Ya Fawza Manal Shahadah Ta Sadiqan Lyrics <AUTHENTIC>

Umm Hisham did not flinch at the explosions. She had survived three wars. She reached out, found his trembling hand, and held it still.

Another blast. Closer. The building groaned.

A soldier later wrote in his report: “The boy had no wounds except a broken arm. But his face… I have seen the dead look peaceful. This boy, alive, looked like he had already received his reward.”

Zayn had heard the nasheed a hundred times before. It played softly from his father’s old phone every Friday morning, a melody woven with grief and glory. But he had never truly listened to the words until the night the bombs fell on the edge of their city. ya fawza manal shahadah ta sadiqan lyrics

“Grandmother,” he whispered, “what does ‘ ta sadiqan ’ really mean? Not the translation. The truth of it.”

Zayn woke in a field hospital. The first thing he heard was a nurse humming that same melody. He smiled, not because the danger was over, but because he finally understood:

“ Sadiqan ,” she said, “is not just ‘truthful.’ It is unbreakably sincere . A person whose heart has no hidden door for fear, no secret room for doubt. When such a one meets the moment of leaving this world—not running toward death, but not clinging to life either—that is fawz . The ultimate triumph.” Umm Hisham did not flinch at the explosions

And that truth? That is the victory no one can take away.

He was fifteen, hiding in a basement with his blind grandmother, Umm Hisham. The lights were dead. The air smelled of dust and rain. Above them, the world crumbled in metallic roars. Zayn pressed his palms over his ears, but the nasheed was inside his head now—a stubborn echo from childhood.

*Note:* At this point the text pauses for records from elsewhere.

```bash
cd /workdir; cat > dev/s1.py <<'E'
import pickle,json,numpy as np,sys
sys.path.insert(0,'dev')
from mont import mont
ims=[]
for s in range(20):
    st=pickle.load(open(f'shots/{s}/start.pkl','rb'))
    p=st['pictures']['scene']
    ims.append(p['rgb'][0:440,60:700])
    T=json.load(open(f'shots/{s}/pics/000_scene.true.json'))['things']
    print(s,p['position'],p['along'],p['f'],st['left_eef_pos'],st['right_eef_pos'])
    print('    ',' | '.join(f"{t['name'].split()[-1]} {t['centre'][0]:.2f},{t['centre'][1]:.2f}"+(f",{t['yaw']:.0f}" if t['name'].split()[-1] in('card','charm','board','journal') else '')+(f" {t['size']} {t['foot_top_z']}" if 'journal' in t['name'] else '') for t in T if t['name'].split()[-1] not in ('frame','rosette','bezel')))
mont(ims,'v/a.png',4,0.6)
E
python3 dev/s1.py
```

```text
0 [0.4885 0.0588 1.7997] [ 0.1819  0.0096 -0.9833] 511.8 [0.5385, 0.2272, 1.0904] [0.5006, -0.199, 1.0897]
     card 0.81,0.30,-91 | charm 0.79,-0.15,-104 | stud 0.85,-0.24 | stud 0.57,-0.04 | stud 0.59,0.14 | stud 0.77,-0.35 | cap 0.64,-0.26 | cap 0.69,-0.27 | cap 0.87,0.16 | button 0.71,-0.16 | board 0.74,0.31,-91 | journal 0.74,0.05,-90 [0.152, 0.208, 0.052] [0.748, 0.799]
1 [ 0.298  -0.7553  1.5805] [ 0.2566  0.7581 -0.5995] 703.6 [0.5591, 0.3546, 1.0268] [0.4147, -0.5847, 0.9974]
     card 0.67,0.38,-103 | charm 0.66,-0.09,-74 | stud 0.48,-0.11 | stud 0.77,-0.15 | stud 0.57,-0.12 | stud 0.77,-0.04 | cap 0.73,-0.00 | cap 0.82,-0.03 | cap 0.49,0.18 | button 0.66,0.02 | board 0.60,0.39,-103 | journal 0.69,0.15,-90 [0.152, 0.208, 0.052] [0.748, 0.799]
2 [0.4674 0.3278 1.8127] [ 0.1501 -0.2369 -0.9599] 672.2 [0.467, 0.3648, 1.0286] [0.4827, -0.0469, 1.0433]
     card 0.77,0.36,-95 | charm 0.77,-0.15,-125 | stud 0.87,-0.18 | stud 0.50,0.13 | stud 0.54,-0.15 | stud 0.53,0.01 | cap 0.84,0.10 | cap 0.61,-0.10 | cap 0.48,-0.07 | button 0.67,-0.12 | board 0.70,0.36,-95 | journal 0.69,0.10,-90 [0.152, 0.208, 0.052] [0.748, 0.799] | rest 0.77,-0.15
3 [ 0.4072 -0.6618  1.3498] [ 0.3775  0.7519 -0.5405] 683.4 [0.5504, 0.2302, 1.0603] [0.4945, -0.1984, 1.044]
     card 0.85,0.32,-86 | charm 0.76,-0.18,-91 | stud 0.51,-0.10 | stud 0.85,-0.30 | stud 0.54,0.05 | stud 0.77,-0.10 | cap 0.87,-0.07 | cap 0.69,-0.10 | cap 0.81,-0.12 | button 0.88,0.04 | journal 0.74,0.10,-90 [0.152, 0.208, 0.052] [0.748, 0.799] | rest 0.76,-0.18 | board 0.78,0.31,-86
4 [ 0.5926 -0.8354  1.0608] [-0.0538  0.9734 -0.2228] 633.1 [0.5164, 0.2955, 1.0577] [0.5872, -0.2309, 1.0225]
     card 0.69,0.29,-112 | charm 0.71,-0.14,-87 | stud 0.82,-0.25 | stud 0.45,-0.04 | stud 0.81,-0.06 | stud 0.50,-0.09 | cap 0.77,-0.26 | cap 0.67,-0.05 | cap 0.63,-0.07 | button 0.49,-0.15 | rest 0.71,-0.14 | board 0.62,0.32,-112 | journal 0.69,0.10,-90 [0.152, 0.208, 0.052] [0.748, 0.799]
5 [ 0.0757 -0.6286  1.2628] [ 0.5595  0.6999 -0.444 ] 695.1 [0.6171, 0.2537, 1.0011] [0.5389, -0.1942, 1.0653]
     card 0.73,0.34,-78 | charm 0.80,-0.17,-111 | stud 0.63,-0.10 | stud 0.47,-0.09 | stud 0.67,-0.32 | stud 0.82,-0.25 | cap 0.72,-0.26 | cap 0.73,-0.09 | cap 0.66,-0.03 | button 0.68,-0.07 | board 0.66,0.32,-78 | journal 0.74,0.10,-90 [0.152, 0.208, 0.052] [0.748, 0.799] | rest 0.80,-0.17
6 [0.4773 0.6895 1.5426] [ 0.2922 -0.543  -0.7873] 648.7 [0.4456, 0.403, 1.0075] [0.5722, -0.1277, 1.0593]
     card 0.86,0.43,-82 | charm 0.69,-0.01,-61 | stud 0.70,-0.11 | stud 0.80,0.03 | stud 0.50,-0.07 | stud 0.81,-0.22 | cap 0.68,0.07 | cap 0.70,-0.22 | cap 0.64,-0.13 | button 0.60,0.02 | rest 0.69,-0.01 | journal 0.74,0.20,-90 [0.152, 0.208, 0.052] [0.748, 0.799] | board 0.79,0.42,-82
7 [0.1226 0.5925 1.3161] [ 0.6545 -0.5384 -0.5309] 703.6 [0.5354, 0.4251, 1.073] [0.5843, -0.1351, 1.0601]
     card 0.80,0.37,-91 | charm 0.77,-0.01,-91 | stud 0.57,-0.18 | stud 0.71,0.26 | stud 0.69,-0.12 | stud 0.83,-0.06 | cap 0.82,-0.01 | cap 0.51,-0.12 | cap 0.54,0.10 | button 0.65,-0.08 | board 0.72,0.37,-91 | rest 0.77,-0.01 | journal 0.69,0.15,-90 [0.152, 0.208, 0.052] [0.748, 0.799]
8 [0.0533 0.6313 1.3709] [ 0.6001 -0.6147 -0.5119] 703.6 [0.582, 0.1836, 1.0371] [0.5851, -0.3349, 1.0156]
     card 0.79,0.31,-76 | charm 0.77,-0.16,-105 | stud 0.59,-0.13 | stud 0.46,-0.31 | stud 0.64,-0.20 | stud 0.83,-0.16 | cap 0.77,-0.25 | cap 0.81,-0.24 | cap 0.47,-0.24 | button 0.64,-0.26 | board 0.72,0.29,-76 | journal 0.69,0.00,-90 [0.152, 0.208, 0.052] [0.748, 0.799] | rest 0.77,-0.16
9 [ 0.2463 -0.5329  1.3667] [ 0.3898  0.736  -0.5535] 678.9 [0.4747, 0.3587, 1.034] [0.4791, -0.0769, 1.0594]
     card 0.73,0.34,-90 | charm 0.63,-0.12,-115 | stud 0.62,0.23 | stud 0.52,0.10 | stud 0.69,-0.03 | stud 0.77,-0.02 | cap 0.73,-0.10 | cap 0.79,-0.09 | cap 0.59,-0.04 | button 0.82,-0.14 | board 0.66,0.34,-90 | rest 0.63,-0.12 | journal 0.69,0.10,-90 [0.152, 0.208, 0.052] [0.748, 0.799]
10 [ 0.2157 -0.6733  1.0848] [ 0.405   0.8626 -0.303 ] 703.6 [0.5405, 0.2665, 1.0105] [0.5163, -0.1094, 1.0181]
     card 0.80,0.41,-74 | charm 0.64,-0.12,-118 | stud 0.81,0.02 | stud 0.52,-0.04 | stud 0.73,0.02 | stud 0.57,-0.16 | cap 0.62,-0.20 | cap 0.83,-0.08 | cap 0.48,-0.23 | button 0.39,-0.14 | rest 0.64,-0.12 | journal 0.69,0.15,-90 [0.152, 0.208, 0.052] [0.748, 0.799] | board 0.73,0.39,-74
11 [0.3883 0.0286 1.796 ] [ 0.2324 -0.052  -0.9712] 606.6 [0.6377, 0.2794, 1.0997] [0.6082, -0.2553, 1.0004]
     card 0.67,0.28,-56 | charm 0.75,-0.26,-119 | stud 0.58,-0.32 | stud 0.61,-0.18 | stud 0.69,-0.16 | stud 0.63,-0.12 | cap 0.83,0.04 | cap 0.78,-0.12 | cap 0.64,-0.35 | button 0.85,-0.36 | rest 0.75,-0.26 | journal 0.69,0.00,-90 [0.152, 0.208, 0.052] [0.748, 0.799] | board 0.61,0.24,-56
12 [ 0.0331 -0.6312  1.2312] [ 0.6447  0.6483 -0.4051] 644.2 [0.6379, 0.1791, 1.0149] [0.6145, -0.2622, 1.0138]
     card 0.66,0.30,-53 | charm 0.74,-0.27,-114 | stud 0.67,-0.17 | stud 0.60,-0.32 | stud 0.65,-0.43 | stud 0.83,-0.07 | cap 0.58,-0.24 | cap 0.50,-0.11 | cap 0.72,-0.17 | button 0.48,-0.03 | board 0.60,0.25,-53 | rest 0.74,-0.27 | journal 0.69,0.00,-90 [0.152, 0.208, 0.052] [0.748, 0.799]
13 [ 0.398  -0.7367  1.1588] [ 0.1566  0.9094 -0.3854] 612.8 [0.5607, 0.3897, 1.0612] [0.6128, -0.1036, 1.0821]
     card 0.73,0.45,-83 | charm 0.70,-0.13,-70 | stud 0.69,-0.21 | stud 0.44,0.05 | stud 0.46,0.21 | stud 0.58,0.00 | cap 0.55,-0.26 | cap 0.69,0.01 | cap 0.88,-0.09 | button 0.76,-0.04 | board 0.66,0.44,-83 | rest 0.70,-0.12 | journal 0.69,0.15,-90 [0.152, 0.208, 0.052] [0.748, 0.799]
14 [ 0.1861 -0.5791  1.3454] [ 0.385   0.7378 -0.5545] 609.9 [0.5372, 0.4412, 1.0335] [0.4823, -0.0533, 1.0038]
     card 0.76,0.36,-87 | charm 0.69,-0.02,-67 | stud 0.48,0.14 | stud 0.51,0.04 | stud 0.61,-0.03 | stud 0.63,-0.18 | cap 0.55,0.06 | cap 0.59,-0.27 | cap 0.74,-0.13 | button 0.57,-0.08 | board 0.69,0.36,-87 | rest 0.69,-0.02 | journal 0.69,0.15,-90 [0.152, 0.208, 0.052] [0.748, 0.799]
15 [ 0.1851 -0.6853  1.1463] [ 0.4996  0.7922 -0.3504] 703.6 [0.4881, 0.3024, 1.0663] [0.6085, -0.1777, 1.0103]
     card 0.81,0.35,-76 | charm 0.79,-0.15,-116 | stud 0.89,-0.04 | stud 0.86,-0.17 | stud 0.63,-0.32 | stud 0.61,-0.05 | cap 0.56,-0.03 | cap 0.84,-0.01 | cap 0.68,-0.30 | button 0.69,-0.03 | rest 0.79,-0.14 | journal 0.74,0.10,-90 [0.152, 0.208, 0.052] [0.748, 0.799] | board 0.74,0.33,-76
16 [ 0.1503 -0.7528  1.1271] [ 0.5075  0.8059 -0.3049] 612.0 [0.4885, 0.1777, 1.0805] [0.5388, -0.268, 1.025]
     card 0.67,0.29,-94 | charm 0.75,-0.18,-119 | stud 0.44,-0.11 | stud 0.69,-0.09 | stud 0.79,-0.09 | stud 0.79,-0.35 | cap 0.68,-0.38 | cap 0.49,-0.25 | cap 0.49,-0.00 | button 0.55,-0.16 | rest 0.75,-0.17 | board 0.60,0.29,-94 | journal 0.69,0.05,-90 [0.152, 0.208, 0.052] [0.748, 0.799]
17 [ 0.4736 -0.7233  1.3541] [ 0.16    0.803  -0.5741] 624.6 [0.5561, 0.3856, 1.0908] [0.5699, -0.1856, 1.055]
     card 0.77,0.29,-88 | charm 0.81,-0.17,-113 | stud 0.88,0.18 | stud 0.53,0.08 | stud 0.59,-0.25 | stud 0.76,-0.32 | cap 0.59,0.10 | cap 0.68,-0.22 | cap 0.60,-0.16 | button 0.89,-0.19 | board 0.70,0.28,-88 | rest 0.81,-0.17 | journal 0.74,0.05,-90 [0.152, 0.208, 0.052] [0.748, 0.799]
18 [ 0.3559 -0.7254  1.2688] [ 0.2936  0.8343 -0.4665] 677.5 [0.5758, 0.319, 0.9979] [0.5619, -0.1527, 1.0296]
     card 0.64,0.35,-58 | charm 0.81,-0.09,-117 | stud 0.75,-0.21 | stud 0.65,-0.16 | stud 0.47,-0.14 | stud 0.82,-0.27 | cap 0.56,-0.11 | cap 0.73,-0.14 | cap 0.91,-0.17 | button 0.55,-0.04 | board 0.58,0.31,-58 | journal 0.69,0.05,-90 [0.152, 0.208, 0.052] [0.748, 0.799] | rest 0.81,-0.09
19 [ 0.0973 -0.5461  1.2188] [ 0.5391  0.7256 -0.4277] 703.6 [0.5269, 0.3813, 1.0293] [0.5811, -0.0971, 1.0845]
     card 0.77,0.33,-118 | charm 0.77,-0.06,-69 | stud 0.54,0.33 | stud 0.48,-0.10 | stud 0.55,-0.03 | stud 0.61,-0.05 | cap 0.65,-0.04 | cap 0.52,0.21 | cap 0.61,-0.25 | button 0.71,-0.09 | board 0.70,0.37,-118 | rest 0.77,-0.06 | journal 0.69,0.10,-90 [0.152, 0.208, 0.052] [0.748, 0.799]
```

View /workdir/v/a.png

At that moment, the ceiling cracked. A beam splintered. Zayn could have run to the far corner alone. Instead, he wrapped his arms around his grandmother, pulled her close, and began to hum the nasheed aloud. Not beautifully. Just truly. “Ya fawza manal shahadah ta sadiqan…” When the rescue team found them twelve hours later, they were both alive—buried under rubble but sheltered by a tilted concrete slab Zayn had braced with his own back. His grandmother was singing softly. He was unconscious, his fingers still intertwined with hers. Another blast

Zayn thought of the lyrics he had memorized without understanding: “My soul is a gift, so take it, O Generous One. Do not let me return to a world where I forgot You.” “Am I afraid?” Zayn asked himself. Yes. His legs shook. His throat was dry. But beneath the fear, something else stirred—a strange, quiet certainty. He had never fired a weapon. He had never marched in ranks. But he had spent years helping his grandmother walk to the mosque, carrying her Qur’an, lying to her gently about how much food was left so she would eat first.

“You already live sadiqan , child,” Umm Hisham said, as if reading his thoughts. “Sincerity is not about dying. It is about how you stand when the walls are falling.”